Kurtzer Bericht von uns Armen ...

Kurtzer Bericht / Von uns Armen in dem neu-aufgerichteten S. Joannis Nepomyceni-Spital. - Wien: gedruckt bey Johann Peter v. Ghelen, [s.a. 1726].

Österreichische Nationalbibliothek, Sign.: 310.505-B.Alt-Mag

Detailinformation

Jener rastlose Vater der Dürftigen und Waisen, Cardinal Kollonits […] hatte einen Theil seiner Armen in der Münzwardein zu Gumpendorf untergebracht und so lange unverdrossen gesammelt und großmüthig aus Eigenem dazu gegeben, daß er dem Prinzen [Maximilian von Hannover] 1724 Garten und Gebäude um 42.000 fl. abkaufen und zu einem Versorgungshaus einrichten konnte ...”* Im Beisein zahlreicher Spender – Wohlthäter” – konnte das bereits vorher in Betrieb genommene St. Johann Nepomuk-Spital (Nepomucenispital) im März 1727 offiziell eröffnet werden. Wie das Leben in diesem Heim für alte und gebrechliche mittellose Personen im Detail geregelt werden sollte, lässt sich dem Kurtzen Bericht von 1726 entnehmen. Dieser lässt die Bewohner (wir Armen”) direkt zu den Lesern sprechen; ein guter Kunstgriff, waren Einrichtungen wie diese doch stets auf Zuwendungen von privaten Gönnern angewiesen.  

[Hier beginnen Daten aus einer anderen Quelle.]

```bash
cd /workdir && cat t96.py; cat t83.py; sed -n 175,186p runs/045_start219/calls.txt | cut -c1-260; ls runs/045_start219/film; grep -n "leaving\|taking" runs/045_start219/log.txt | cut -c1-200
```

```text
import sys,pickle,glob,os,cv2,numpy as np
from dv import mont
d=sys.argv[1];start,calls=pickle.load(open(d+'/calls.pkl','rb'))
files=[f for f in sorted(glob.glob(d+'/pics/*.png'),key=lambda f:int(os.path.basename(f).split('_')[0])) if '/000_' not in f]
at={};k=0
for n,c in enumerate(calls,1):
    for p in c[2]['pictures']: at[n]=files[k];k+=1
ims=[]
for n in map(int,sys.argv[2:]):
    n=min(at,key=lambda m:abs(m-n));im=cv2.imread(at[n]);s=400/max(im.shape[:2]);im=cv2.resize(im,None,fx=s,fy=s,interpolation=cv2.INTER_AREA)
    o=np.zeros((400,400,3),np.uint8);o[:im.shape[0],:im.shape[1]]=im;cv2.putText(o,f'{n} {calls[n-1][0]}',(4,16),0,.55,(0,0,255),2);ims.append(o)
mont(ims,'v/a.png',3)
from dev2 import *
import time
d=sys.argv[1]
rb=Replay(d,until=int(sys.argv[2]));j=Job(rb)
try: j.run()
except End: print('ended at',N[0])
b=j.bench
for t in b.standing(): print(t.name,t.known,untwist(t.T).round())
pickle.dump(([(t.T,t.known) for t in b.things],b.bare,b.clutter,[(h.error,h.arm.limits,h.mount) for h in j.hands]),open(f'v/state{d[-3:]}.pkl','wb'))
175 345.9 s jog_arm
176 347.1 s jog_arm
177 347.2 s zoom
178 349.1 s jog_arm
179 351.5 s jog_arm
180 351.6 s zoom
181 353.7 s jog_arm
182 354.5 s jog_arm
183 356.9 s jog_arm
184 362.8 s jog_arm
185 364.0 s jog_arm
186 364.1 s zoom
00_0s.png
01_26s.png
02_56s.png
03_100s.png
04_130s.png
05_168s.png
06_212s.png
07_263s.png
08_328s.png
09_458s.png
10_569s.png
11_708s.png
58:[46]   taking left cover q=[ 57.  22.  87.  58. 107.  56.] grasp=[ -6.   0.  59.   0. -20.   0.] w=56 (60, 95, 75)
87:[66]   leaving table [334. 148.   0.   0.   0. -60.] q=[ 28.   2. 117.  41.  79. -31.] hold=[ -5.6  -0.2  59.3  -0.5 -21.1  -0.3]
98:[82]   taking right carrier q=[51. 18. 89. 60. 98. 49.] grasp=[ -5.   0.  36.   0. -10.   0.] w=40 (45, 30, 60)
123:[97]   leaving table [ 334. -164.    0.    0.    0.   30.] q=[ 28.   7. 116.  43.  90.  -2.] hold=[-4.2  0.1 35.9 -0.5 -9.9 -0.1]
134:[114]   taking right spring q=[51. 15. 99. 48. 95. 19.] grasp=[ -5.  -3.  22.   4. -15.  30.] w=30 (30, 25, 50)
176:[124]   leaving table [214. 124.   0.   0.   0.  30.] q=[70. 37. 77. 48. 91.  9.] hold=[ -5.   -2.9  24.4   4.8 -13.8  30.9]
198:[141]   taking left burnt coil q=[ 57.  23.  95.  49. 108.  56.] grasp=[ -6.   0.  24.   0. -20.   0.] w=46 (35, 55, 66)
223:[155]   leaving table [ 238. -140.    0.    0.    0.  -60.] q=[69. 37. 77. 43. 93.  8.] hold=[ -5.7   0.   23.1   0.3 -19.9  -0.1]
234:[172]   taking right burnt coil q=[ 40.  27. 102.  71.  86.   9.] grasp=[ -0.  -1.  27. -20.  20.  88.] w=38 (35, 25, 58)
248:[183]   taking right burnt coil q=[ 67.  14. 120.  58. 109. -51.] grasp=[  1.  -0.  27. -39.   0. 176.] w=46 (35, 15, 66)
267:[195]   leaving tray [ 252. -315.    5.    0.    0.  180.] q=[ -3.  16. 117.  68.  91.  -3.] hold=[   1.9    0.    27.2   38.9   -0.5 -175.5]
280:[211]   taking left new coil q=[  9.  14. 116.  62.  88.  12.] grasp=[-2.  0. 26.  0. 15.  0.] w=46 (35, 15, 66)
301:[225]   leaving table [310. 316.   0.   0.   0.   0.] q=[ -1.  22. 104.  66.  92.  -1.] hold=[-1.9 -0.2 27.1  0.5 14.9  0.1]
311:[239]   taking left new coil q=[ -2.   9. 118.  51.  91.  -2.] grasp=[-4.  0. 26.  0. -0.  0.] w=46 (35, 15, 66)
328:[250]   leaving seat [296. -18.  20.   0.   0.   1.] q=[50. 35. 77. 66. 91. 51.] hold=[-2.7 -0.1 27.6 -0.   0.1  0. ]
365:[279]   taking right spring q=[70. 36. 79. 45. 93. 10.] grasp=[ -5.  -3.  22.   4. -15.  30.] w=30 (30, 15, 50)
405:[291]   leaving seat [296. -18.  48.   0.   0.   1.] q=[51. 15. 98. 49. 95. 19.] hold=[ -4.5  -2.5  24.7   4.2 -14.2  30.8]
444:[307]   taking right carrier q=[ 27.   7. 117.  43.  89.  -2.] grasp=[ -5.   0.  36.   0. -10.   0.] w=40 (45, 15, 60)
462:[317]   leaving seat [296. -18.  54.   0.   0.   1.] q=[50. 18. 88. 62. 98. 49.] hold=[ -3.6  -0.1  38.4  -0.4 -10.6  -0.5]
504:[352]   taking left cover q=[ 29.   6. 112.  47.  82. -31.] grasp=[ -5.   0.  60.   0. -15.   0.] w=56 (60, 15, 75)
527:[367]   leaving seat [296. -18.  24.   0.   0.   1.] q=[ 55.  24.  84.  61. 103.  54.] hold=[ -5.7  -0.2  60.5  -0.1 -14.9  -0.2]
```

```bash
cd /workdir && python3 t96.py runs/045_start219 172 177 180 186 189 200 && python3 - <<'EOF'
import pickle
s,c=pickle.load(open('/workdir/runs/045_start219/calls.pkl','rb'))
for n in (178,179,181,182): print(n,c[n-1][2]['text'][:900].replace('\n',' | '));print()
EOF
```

Die sichere Versorgung mit dem Nötigsten enthob die Leute im Nepomucenispital der unmittelbarsten Existenzsorgen: Ein Schlafplatz im eigenen Bett (!), von den Bettnachbarn durch Vorhänge getrennt, blaue Anstaltskleidung und sechs Kreuzer in bar pro Tag für die Verköstigung. Damit konnte man Lebensmittel einkaufen (lassen) und sich das Essen in der Gemeinschaftsküche selbst zubereiten, aber auch beim “Ausspeiser” eine fertige Mahlzeit kaufen – wormit [sic] unserem sehr schwachen Appetit weit besser / als durch die sonsten gewöhnliche  Spitals=Kost geholffen ist”. Auch war im Krankheitsfall für Pflege im Krankenzimmer gesorgt, es gab eine Hausapotheke, und in der Nähe wohnte der Hausarzt, der die Krancke recht=liebreich besuchet”.

Diesen Leistungen für die Bewohner standen allerdings Maßnahmen zur Aufrechterhaltung der Disziplin gegenüber, insbesondere die rigorose Kürzung des Taggelds für alle, die einen Streit anfangen oder sich drauf einlassen wollten. Der Tagesablauf war zudem, zumindest in der Darstellung des Kurtzen Berichts, stark von der Gebetts= und Andachts=Ordnung” bestimmt und auch sonst sehr in Hinblick auf religiöse Übungen ausgerichtet, damit – so die Stimmen der Bewohner – wir bey unseren allenthalben geschwächten Leibes=Kräften wenigist mit unserem andächtigen Gebett das liebe Almosen abdienen können”.

Das Nepomucenispital als Armenanstalt bestand bis 1784. Unter Joseph II. wurde das Gebäude zum k.k. Militär-Invalidenhaus umgewidmet, die bisherigen Insassen des Spitals wurden in anderen Versorgungshäusern untergebracht.

* Joseph Freiherr von Hormayr zu Hortenburg, Wien, seine Geschicke und Denkwuerdigkeiten, 1823.